Functionally significant polymorphisms of the MMP-9 gene are associated with peptic ulcer disease in the Caucasian population of Central Russia

This study analyzed the association of functionally significant SNPs of matrix metalloproteinase (MMP) genes in the development of peptic ulcer disease (PUD) in Caucasians from Central Russia. Ten SNPs of the MMP-1, MMP-2, MMP-3, MMP-8, and MMP-9 genes were analyzed for association with PUD in a cohort of 798 patients with PUD (including 404 H. pylori-positive and 394 H. pylori-negative) and 347 H. pylori-negative controls using logistic regression and assuming the additive, recessive, and dominant genetic models.
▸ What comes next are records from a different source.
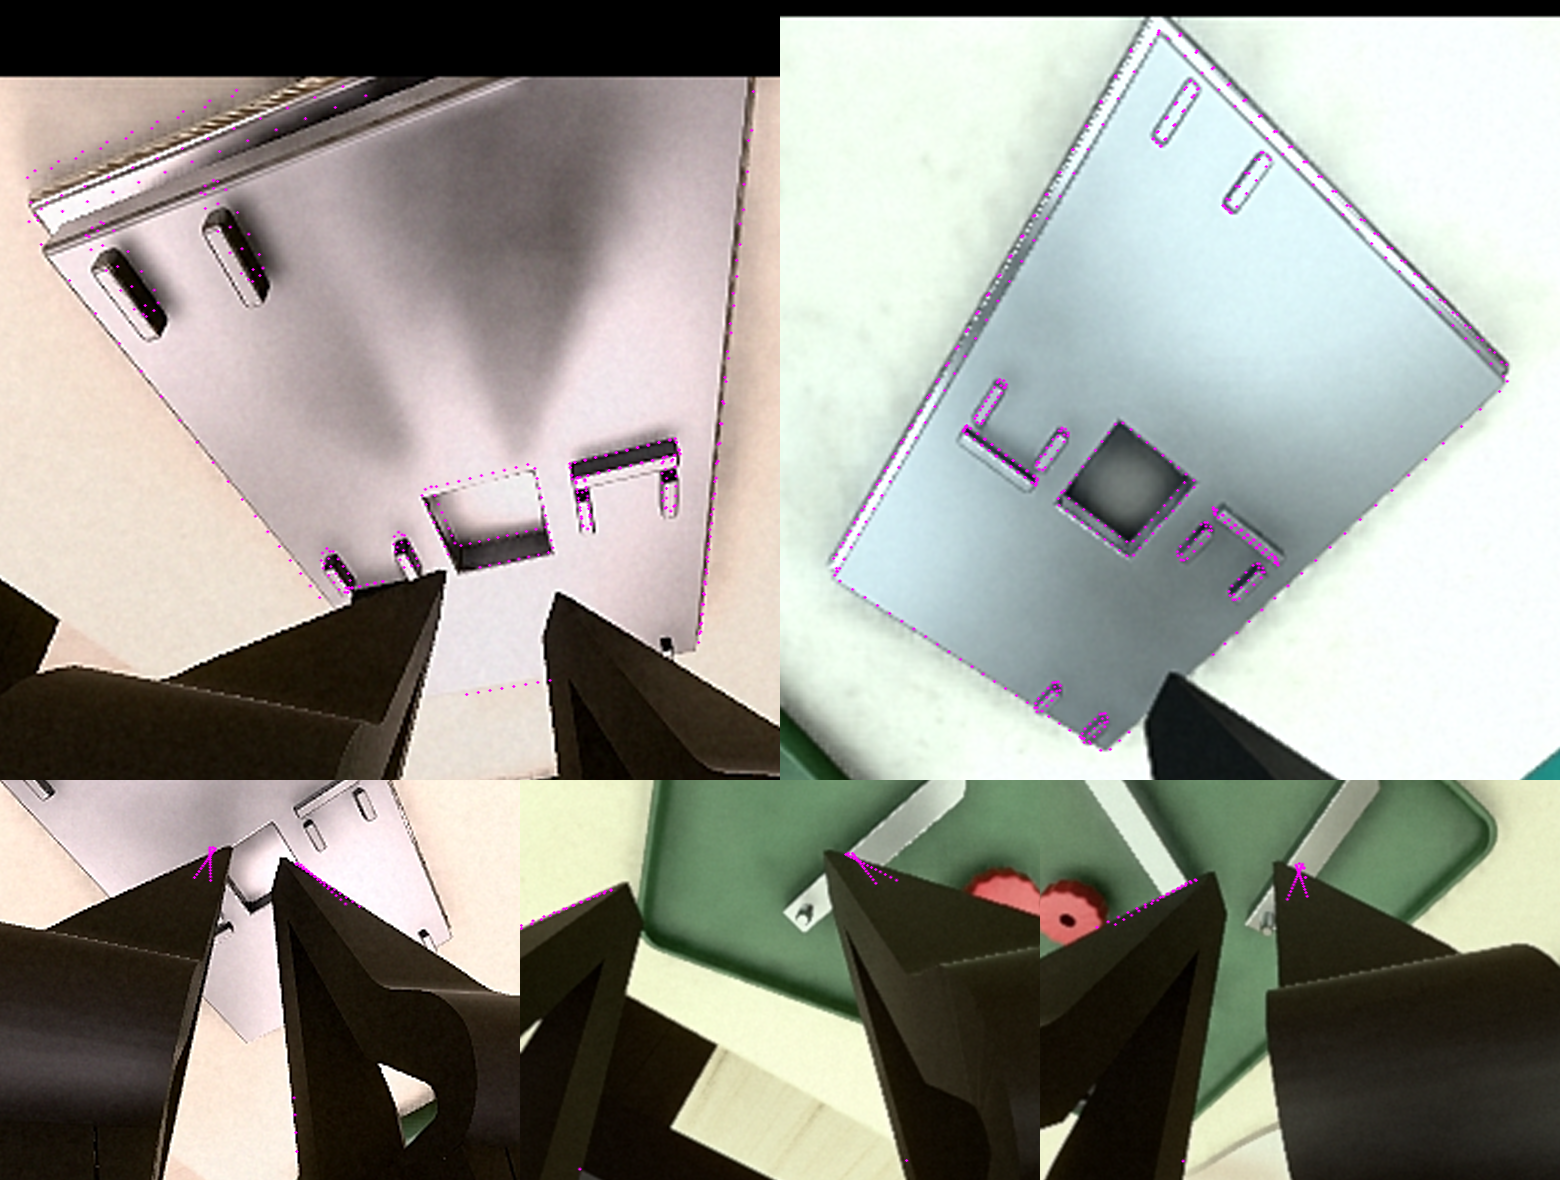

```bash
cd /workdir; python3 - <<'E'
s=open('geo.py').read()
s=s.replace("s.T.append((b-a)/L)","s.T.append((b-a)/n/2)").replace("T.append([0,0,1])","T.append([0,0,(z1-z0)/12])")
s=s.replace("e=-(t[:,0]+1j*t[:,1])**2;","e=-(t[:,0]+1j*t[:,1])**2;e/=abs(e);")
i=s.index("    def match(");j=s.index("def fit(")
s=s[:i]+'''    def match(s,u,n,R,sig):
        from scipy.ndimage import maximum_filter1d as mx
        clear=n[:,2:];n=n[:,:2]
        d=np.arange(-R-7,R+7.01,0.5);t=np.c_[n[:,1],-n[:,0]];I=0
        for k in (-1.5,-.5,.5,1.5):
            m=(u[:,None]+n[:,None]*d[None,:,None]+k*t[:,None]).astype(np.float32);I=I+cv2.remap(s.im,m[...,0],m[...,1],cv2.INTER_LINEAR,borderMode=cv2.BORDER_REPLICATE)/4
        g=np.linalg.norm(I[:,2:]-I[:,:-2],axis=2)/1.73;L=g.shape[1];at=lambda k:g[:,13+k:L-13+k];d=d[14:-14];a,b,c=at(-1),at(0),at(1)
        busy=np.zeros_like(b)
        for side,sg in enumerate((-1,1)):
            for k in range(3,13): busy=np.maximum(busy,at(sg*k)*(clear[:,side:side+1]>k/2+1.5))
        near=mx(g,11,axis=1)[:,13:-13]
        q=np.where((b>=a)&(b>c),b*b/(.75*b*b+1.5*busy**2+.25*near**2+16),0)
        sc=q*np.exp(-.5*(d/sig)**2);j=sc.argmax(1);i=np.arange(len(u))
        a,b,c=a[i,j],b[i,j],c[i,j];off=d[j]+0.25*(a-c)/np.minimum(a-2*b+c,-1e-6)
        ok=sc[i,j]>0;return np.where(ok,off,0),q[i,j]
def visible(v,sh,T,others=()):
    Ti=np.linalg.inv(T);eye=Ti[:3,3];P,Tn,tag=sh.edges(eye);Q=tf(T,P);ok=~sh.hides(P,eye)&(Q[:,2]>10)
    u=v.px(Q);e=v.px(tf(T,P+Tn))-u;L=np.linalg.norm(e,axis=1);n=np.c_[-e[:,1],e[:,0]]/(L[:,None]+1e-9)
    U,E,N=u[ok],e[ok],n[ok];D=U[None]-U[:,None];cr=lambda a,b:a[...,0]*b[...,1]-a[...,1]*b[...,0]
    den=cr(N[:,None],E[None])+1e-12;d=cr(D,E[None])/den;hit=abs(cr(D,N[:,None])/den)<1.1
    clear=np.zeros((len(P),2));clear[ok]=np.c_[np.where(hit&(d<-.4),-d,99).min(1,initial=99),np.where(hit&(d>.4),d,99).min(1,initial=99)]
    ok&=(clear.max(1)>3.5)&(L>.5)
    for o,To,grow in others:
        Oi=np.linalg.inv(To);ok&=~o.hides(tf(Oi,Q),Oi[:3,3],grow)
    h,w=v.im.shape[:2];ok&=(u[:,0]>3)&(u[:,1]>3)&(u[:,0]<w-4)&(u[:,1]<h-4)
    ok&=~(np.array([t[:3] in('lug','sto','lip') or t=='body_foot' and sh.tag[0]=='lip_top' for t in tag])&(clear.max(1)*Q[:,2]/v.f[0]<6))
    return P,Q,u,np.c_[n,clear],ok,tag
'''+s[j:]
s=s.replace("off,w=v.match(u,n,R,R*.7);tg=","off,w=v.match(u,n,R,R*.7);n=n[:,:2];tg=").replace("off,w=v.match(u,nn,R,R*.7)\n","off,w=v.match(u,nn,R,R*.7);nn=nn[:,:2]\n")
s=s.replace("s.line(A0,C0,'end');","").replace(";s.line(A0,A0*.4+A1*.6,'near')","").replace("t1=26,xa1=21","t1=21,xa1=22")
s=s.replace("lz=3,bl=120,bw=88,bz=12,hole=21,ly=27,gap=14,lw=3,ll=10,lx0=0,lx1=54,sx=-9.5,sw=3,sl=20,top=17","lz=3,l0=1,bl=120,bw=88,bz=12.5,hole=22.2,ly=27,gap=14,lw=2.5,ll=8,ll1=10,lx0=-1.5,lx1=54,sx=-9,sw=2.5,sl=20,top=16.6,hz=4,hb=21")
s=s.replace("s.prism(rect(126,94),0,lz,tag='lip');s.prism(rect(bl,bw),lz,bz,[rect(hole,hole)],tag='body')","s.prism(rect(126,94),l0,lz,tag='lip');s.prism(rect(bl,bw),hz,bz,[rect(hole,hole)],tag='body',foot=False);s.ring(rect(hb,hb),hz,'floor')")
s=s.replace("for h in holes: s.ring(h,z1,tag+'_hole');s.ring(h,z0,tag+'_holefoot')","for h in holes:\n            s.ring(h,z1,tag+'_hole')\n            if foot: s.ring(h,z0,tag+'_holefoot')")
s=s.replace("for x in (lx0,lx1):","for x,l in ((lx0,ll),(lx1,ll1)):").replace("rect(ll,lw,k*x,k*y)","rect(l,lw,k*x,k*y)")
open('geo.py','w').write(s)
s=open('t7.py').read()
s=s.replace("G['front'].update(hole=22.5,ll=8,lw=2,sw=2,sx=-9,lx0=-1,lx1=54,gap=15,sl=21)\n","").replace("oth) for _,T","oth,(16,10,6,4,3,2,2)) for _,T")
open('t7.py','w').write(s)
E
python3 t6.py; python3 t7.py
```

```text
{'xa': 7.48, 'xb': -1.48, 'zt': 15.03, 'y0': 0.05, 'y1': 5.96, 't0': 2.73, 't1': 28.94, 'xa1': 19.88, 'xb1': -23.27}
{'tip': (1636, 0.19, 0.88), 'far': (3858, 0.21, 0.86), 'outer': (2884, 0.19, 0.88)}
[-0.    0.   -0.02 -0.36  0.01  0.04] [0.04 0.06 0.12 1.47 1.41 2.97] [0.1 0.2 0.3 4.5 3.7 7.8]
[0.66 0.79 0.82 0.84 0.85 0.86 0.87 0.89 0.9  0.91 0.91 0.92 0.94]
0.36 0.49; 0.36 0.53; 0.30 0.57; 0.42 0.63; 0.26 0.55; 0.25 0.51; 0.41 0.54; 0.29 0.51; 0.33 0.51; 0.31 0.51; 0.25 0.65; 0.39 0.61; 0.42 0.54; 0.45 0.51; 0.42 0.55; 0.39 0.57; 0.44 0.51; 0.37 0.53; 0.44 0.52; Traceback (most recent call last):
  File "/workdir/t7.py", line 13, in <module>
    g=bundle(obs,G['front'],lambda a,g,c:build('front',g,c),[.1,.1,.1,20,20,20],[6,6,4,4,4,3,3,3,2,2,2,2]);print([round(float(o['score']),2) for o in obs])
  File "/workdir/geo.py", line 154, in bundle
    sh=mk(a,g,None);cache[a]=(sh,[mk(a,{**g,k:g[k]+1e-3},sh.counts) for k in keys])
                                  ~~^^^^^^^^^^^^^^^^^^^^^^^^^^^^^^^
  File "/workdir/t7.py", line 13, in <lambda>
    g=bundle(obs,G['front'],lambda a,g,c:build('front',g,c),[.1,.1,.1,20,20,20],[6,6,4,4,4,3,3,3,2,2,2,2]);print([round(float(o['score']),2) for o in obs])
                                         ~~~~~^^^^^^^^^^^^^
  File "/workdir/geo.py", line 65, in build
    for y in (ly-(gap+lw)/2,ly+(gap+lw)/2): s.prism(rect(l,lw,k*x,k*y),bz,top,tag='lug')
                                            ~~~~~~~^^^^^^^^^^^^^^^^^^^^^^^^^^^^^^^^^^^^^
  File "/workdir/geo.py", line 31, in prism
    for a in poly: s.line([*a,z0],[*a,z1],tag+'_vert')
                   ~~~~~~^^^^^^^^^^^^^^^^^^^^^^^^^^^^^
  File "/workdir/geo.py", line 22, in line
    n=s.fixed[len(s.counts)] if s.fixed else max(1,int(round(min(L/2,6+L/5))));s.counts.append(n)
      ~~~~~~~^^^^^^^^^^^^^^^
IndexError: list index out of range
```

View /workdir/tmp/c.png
The variants of MMP-1, MMP-2, MMP-3, and MMP-8 did not manifest any significant associations with the diseases. Five SNPs of the MMP-9 gene demonstrated such association. Allele G of the rs17576 MMP-9 locus conferred a higher risk for PUD (ORadj = 1.31, pperm = 0.016), haplotype AACG of loci rs17576-rs3787268-rs2250889-rs17577 of the MMP-9 gene decreased risk for PUD (ORadj = 0.17, pperm = 0.003). Also, allele C of rs3918249, allele G of rs17576 and haplotype CG of rs3918249-rs17576 of the MMP-9 gene increased risk for H. pylori-positive PUD (ORadj = 1.82, pperm = 0.002; ORadj = 1.53–1.95 pperm = 0.001–0.013 and ORadj = 1.49 pperm = 0.009 respectively). The above loci and 50 linked to them possess significant regulatory effects and may affect the alternative splicing of four genes and the expression of 17 genes in various organs and tissues related to the PUD pathogenesis.